Scanner diapositive e come digitalizzare col fai da te

Scanner diapositive e come digitalizzare col fai da te
da in Guide HiTech, Scanner
Ultimo aggiornamento: Martedì 31/05/2016 10:25

    Diapositive

    Gli scanner per diapositive non sono l’unico metodo per digitalizzare questo supporto ormai obsoleto e quasi arcaico, che però mantiene ancora intatto tutto il proprio fascino. Di cosa stiamo parlando? Forse i lettori più giovani potrebbero rimanere sorpresi di non sapere affatto cosa siano le diapositive: sono dei contenitori quadrati di pellicola fotografica che – una volta immessa all’interno di un apposito lettore – permettono di visualizzare una foto proiettandola su uno schermo o comunque una superficie bianca e piana in una stanza possibilmente buia. Come ottenere foto digitali partendo dalle diapositive?

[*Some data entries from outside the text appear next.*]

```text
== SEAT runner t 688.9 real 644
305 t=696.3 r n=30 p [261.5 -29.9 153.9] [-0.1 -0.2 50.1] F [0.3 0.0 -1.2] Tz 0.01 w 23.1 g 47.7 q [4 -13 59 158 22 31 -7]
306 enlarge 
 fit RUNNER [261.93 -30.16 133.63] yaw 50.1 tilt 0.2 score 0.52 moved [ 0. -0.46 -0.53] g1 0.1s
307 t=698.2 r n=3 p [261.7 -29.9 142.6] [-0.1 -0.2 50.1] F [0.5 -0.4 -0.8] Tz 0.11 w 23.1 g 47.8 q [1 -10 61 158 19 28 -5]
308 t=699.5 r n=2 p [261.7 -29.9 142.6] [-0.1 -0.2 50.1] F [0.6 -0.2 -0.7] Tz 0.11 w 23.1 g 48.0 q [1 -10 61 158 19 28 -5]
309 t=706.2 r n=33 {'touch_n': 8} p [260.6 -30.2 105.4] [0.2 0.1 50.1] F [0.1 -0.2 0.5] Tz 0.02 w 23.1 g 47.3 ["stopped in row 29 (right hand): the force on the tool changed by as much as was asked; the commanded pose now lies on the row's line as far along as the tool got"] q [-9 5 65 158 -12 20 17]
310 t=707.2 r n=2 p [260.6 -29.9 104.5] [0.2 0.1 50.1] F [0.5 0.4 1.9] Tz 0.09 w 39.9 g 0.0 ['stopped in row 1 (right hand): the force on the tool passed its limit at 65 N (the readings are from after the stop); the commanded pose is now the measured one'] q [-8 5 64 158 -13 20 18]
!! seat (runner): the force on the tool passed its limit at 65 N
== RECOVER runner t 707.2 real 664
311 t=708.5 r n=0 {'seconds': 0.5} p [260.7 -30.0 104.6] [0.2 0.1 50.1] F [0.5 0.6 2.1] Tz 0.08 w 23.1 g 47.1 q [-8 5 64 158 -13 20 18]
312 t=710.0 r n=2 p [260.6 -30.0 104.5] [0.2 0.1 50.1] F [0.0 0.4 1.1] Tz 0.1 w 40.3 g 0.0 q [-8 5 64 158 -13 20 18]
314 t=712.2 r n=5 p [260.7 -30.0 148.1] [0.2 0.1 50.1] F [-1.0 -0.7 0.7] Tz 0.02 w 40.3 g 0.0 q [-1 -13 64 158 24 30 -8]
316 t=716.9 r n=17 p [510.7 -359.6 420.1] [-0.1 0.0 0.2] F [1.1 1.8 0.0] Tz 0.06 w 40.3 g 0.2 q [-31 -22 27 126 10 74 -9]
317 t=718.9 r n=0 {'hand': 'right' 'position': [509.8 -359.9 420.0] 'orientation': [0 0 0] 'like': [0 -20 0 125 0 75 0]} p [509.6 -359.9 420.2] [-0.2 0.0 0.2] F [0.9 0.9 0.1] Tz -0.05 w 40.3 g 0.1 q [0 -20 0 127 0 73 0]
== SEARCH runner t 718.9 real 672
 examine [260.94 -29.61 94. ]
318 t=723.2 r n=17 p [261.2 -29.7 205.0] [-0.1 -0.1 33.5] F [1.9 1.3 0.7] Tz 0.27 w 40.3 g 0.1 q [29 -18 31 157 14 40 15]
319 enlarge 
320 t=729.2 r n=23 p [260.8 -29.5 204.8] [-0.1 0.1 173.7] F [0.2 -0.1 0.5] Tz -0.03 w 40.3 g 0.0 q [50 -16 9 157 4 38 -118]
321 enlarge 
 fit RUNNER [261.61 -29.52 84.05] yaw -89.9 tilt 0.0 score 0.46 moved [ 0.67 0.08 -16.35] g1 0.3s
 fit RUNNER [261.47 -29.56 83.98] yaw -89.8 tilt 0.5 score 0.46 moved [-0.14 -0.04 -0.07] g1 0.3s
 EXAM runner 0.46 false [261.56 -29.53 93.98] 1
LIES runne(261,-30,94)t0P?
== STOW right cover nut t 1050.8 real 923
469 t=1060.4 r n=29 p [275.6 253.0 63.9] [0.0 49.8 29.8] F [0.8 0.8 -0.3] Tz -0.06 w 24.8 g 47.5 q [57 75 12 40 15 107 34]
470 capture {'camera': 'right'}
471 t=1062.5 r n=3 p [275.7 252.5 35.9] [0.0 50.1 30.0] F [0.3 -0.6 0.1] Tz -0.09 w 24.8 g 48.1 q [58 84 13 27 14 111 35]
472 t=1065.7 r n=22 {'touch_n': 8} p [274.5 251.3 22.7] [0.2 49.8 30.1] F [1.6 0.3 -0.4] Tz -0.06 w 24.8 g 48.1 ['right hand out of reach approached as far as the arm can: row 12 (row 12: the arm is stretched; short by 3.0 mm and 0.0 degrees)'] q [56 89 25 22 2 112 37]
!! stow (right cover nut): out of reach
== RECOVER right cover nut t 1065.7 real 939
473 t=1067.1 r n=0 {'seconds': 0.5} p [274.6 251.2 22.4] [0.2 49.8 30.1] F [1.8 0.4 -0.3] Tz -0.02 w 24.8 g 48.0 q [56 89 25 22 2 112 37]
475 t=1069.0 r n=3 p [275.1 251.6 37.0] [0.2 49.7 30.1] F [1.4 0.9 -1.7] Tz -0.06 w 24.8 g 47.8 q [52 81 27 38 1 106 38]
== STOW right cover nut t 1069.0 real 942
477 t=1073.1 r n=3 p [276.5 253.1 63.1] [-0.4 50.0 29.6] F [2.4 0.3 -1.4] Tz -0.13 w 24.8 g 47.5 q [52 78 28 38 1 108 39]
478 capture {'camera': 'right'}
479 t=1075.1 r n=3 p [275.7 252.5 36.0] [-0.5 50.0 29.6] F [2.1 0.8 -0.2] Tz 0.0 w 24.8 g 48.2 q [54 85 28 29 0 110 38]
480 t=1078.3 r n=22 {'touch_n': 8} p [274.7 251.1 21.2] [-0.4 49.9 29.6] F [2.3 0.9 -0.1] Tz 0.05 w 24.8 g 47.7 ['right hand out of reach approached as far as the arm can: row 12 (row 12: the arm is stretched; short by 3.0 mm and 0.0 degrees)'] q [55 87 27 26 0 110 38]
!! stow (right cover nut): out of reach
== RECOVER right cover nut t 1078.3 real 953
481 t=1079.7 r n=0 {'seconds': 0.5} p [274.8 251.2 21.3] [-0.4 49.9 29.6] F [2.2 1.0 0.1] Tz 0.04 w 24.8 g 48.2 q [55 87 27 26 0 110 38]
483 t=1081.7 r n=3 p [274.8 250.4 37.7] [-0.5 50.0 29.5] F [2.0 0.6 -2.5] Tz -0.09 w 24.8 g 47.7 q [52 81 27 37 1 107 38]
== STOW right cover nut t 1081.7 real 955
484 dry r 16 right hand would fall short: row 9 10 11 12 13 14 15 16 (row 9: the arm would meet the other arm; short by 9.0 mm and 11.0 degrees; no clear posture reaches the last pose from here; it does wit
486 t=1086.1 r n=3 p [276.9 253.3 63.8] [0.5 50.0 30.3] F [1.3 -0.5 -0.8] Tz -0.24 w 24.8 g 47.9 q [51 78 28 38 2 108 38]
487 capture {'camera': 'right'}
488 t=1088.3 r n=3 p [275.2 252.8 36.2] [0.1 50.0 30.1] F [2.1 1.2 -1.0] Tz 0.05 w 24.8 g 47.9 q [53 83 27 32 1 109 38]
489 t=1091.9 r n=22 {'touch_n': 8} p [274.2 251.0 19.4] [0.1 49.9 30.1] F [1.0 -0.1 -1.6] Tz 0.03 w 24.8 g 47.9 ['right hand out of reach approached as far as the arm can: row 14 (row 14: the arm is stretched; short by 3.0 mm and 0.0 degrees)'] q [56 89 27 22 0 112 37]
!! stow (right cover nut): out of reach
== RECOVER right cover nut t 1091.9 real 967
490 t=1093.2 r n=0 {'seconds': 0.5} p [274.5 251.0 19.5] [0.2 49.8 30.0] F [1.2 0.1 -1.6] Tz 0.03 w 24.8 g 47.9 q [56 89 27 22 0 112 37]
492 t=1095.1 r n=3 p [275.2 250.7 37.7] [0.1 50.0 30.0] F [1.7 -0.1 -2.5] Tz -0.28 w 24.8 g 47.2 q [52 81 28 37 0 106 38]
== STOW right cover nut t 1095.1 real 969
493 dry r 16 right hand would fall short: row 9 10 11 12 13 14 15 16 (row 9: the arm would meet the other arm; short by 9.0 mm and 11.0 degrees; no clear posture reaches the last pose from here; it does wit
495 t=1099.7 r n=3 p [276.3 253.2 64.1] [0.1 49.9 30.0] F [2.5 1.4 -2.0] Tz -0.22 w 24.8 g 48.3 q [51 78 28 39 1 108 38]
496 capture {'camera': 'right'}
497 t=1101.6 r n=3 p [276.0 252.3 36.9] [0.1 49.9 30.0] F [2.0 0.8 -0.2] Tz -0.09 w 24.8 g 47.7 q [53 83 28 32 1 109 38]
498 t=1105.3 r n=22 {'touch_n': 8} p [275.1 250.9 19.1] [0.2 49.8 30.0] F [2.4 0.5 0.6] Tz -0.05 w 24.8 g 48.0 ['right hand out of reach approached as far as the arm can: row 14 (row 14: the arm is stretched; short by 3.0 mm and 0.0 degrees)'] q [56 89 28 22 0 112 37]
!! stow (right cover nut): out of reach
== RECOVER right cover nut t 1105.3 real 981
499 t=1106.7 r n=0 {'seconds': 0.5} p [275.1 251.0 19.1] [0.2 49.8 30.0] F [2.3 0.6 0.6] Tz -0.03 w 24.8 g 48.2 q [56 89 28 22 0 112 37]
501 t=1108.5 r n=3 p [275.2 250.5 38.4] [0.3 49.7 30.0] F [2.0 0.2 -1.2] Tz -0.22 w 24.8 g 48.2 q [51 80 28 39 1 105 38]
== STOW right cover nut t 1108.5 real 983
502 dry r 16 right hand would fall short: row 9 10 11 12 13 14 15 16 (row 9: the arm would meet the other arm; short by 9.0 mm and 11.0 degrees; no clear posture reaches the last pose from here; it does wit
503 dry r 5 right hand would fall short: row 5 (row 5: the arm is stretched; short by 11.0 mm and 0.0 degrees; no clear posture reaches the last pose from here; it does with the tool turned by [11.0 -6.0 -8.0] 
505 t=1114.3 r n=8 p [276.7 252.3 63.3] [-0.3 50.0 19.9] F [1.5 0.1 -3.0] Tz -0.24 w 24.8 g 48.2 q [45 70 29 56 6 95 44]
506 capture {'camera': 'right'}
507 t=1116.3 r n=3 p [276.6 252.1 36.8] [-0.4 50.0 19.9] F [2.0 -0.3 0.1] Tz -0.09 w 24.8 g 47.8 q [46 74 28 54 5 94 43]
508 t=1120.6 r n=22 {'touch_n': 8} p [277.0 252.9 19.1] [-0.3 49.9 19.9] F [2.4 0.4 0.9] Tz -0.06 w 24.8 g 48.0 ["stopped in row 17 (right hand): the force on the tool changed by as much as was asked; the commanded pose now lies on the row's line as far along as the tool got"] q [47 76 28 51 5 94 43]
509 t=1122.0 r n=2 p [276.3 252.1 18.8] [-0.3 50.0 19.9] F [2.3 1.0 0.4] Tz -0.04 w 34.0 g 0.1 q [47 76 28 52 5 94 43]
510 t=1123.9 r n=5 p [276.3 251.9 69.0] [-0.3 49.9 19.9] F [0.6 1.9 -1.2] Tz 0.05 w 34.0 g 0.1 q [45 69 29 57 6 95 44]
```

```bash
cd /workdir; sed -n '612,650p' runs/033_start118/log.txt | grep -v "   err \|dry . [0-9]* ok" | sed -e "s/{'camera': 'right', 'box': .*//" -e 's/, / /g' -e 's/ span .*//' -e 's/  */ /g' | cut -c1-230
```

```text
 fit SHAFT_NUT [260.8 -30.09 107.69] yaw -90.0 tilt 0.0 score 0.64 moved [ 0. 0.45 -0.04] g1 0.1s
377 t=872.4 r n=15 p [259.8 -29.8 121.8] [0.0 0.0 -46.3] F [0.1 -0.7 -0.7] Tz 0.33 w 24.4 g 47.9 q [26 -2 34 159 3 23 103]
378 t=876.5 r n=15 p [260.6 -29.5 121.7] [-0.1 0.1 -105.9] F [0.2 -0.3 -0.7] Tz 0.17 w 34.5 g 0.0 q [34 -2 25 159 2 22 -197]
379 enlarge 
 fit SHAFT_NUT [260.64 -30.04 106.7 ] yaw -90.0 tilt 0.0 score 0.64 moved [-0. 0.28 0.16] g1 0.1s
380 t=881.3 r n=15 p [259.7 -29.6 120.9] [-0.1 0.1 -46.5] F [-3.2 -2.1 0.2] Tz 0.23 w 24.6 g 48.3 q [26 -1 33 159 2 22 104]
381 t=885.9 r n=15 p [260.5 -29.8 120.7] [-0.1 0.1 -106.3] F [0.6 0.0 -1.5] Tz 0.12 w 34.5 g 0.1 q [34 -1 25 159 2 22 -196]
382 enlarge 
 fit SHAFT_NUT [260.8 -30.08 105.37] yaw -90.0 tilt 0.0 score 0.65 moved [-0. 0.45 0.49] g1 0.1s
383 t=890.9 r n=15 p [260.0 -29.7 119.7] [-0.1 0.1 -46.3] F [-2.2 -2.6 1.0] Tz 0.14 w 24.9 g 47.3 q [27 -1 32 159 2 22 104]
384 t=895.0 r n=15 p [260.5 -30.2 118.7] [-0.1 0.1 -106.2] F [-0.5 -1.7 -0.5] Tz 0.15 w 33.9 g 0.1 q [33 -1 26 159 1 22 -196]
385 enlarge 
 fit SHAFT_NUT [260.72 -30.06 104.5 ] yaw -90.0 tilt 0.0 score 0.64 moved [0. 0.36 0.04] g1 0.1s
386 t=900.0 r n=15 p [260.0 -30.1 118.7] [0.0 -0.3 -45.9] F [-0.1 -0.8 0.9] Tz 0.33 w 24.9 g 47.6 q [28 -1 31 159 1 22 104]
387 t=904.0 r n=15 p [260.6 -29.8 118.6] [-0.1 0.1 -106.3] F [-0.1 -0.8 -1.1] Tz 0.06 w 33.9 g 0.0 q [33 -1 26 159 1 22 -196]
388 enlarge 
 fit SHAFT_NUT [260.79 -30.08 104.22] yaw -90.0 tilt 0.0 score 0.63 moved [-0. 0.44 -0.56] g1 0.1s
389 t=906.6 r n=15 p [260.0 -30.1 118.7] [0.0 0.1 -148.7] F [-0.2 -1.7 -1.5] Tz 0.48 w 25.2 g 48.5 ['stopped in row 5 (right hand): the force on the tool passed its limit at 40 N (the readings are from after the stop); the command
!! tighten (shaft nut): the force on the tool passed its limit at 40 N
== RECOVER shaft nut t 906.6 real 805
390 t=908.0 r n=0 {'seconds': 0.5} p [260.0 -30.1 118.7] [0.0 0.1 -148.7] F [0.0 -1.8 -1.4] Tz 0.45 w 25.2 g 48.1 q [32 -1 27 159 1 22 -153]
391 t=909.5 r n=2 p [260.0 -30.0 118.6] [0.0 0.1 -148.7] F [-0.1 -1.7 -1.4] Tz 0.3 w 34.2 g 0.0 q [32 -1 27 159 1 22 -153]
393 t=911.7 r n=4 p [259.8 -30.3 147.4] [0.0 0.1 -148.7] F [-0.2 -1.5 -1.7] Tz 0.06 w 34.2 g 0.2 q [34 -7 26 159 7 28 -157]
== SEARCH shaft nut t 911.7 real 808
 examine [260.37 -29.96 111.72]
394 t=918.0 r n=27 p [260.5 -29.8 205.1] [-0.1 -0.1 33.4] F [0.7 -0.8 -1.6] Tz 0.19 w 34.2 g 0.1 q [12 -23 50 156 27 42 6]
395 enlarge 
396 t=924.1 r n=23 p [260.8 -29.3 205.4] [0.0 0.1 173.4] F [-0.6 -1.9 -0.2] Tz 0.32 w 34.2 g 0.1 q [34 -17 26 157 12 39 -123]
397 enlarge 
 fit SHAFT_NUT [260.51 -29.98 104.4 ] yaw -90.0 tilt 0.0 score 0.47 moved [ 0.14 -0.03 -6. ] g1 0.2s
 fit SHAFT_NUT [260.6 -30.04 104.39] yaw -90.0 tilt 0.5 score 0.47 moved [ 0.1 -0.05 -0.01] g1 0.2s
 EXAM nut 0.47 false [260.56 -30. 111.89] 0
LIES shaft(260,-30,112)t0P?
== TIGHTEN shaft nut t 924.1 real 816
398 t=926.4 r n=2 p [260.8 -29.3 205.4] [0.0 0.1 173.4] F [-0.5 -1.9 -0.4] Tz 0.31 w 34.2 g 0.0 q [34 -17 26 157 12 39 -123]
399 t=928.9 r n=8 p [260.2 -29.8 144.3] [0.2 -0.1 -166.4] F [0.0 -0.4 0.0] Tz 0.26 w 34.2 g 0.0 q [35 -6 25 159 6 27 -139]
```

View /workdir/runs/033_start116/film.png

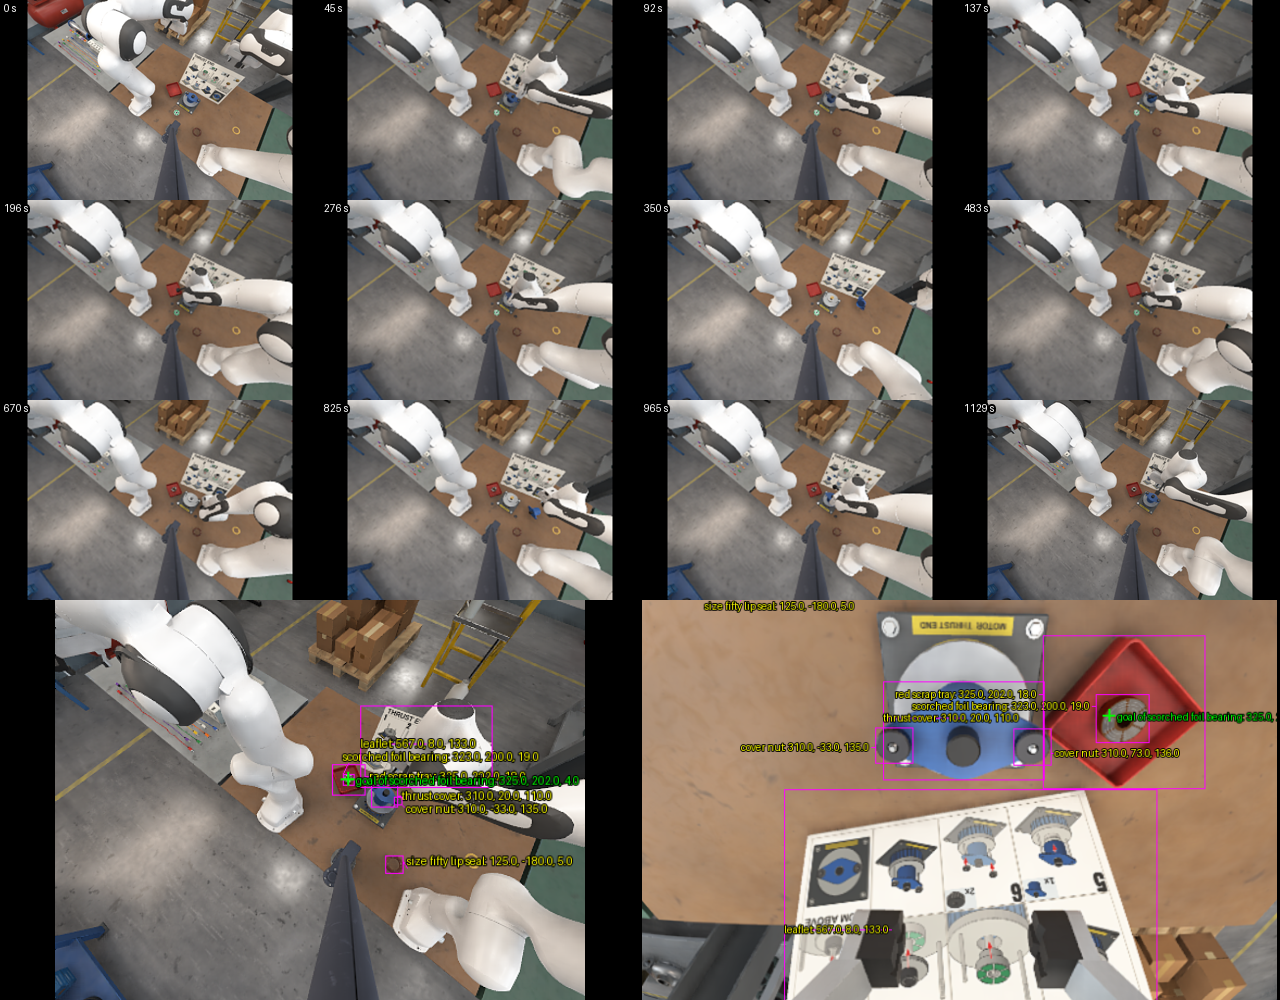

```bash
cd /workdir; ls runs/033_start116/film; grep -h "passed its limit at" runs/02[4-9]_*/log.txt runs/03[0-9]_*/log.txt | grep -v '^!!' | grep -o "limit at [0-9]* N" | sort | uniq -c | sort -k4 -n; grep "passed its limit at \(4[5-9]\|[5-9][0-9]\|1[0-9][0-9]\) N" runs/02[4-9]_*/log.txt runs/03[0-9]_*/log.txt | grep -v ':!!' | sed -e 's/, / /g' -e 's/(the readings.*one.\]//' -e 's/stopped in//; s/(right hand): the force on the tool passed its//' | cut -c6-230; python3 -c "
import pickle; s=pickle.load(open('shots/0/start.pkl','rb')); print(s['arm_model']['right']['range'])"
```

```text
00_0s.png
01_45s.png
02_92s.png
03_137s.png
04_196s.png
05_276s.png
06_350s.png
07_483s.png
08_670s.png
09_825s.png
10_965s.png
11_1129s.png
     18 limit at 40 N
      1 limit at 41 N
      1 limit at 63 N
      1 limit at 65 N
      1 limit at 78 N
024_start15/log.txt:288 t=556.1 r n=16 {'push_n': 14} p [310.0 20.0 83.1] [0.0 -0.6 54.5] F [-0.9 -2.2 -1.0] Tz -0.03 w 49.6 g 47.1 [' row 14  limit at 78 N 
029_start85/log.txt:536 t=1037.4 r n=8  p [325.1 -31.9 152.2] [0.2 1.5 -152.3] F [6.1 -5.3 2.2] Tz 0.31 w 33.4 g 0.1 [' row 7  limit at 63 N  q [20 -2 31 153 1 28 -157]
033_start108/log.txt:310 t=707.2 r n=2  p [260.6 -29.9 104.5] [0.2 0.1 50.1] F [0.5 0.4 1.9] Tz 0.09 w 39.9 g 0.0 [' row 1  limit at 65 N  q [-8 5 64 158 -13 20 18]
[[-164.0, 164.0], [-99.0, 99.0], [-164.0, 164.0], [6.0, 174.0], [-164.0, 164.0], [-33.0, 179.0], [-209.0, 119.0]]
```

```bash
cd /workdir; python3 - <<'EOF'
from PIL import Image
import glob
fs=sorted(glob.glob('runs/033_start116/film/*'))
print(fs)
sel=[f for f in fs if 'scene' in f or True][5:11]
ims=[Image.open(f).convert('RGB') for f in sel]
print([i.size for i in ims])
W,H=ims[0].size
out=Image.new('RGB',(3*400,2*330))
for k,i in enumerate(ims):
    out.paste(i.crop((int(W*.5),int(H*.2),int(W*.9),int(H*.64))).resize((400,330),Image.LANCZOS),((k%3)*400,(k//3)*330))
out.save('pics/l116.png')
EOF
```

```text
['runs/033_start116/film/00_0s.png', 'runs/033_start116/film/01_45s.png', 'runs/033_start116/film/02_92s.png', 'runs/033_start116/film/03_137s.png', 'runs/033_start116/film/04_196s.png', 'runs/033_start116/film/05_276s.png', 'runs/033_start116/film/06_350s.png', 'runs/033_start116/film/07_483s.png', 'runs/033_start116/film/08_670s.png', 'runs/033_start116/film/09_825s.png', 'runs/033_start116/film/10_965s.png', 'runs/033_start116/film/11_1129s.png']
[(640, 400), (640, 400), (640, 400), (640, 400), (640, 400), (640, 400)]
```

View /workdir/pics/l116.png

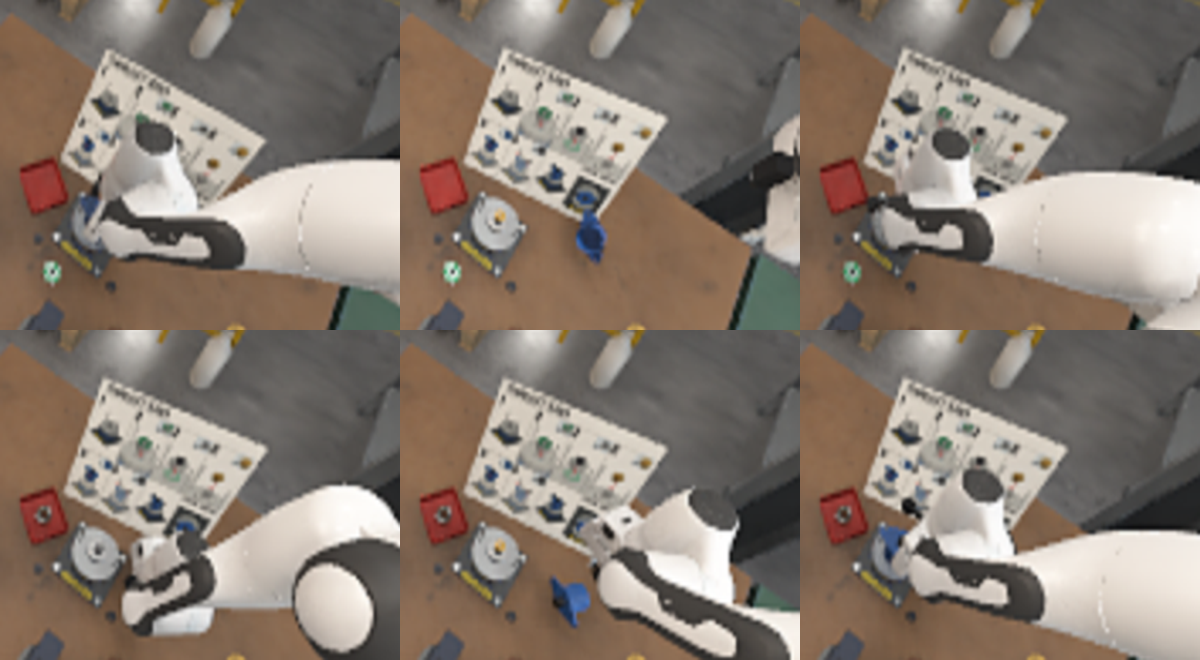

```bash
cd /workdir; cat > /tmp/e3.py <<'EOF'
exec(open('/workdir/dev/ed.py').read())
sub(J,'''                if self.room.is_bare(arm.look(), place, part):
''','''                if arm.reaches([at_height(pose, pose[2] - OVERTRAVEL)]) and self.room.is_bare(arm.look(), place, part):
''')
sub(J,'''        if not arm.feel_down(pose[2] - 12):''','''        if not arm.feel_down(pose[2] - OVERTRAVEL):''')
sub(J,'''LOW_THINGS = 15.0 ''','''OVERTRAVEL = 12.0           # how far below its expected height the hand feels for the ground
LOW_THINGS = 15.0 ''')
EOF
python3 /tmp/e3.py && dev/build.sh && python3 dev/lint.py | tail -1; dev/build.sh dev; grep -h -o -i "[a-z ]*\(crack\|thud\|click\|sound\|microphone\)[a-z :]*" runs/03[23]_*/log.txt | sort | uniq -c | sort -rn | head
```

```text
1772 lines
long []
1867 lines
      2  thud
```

Scopriamolo insieme due metodi, di cui uno fai da te.

    Scanner diapositive

    Ovviamente la soluzione più semplice è quella di acquistare uno scanner che consenta da un lato di “mangiare” la diapositiva e dall’altro di collegarsi al computer per scaricare l’immagine che è stata acquisita dal dispositivo. Come funzionano? Sono molto semplici perché consentono di procedere sostanzialmente in automatico senza troppi pensieri. Il loro prezzo medio parte da 35 euro in su presso qualsiasi rivenditore online, mentre nei negozi possono costare qualcosa di più. Ok, ma se si volessero digitalizzare le diapositive senza spendere soldi?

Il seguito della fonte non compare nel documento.